The cynic in me suspects that this could be what is behind Qandil's gaffe: the desire to divert attention from his government's failure to do anything constructive about, and find simplistic, quick fixes for the country's nagging socio-economic problems.

This interpretation would actually be a relief in comparison with the prospect that Qandil, a supposedly highly educated man, actually believes what he said.

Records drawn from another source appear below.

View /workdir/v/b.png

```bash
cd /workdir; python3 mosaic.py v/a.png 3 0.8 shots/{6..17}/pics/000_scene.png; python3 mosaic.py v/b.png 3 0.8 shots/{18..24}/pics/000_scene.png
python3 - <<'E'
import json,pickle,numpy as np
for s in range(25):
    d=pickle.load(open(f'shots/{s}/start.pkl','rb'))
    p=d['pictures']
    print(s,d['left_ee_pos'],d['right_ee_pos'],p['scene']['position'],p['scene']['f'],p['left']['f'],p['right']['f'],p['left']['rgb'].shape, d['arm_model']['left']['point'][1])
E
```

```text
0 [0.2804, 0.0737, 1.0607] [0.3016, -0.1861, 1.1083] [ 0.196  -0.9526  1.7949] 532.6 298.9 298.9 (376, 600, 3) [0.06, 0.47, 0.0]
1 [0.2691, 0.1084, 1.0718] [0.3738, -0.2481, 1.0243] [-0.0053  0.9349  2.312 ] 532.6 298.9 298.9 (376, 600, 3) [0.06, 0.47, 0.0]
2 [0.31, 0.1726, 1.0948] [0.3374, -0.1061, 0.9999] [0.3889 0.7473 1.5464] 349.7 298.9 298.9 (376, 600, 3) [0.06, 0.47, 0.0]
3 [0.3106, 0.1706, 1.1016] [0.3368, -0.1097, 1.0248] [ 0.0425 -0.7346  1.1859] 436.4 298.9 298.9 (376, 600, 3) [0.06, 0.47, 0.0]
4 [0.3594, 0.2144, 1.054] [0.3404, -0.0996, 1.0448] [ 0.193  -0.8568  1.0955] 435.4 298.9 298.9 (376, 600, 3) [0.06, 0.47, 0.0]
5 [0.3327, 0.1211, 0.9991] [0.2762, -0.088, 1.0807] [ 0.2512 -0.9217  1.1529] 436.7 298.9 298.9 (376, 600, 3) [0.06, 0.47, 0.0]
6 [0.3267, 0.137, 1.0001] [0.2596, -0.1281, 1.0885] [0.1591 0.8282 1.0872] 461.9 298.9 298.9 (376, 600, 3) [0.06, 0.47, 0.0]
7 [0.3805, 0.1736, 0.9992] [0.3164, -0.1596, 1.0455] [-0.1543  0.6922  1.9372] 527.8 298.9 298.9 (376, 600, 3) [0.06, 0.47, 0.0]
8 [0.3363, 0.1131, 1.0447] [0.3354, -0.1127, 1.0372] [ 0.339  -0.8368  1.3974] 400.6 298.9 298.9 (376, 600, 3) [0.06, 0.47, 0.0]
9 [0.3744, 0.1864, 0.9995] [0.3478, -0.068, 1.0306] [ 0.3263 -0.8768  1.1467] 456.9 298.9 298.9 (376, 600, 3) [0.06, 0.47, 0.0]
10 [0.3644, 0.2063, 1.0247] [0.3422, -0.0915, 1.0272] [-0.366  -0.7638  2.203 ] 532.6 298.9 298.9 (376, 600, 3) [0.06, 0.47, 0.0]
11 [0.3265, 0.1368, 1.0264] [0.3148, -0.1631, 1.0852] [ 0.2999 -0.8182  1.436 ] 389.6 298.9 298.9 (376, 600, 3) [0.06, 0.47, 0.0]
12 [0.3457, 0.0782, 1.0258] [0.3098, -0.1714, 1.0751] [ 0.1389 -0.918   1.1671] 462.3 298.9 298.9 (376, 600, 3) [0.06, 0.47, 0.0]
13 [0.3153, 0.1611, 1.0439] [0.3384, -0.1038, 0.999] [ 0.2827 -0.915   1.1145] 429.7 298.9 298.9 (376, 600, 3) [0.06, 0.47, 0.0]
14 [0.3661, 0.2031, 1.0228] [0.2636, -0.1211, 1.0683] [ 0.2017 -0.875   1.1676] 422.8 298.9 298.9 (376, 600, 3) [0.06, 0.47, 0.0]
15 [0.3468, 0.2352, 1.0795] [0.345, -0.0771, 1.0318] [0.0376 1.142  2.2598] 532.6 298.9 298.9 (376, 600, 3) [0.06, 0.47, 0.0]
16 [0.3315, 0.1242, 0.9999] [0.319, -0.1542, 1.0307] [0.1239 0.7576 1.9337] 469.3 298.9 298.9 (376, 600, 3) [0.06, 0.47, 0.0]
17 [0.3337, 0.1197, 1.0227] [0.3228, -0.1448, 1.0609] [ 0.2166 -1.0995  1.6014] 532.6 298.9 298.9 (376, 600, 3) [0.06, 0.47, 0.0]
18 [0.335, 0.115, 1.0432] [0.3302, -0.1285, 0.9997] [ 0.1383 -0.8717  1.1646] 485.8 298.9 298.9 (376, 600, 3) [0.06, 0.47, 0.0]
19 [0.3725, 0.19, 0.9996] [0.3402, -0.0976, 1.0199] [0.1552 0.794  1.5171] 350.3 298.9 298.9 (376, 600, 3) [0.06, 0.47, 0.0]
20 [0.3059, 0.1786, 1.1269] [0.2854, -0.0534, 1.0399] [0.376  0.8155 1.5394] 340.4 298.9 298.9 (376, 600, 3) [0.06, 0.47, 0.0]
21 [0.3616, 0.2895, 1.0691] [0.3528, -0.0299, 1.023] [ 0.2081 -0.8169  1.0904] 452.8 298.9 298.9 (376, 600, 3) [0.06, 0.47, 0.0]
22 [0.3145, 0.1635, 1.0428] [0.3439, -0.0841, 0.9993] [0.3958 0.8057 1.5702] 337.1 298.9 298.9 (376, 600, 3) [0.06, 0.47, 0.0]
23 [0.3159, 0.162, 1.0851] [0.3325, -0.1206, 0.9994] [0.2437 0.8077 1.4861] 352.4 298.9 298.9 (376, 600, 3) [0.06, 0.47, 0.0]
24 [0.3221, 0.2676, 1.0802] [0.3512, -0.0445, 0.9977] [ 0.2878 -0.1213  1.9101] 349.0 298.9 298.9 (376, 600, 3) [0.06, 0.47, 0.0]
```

But I fear that the prime minister may well have been deadly serious.

His outburst is reflective of the new Islamist leadership's -- and the conservative constituency they represent -- obsession with women and the female body, and their apparent conviction that all society's ills can be traced back to a woman's breasts and vagina, and a family's and society's honour hangs on that flimsy thread known as the hymen.

This reality about Egypt's body politic was on full display during the recent controversy surrounding the nude Egyptian protester, Aliaa ElMahdy, whose naked body was transformed by conservatives into some kind of biological WMD -- a dirty bomb -- amid suggestions that she could single-handedly obliterate Egypt's social fabric.

Interestingly, from a psychological perspective, is how religious conservatives appear to be obsessed by what they find most reprehensible, and fantasise, like the "Desert Fathers" did of Satan tempting them away from their solitude with sexual dreams, about the female body.

An extreme, and extremely warped, example of this was the infamous and widely condemned fatwa by a cleric of al-Azhar who creatively resolved the conservative conundrum over mixed workplaces by suggesting women breastfeed their male colleagues, thereby becoming their "mothers."

Rather than the "penis envy" Freud developed, it would appear that Egypt, and patriarchal society in general, is obsessed with breast and vagina envy.

Echoing the "War on Women" across the Atlantic, Islamists, particularly ultra-conservative Salafists, have launched a far more vicious offensive against Egyptian women, which has played itself out on the streets, in the form of violence, including the rape of female protesters, and then blaming the victim for the crime she endured.

But Egyptian women and their allies have not taken this passively, and have been out in force demanding their rights -- and granting them full equality will be good both for women and society as a whole, despite the anxieties of the patriarchy.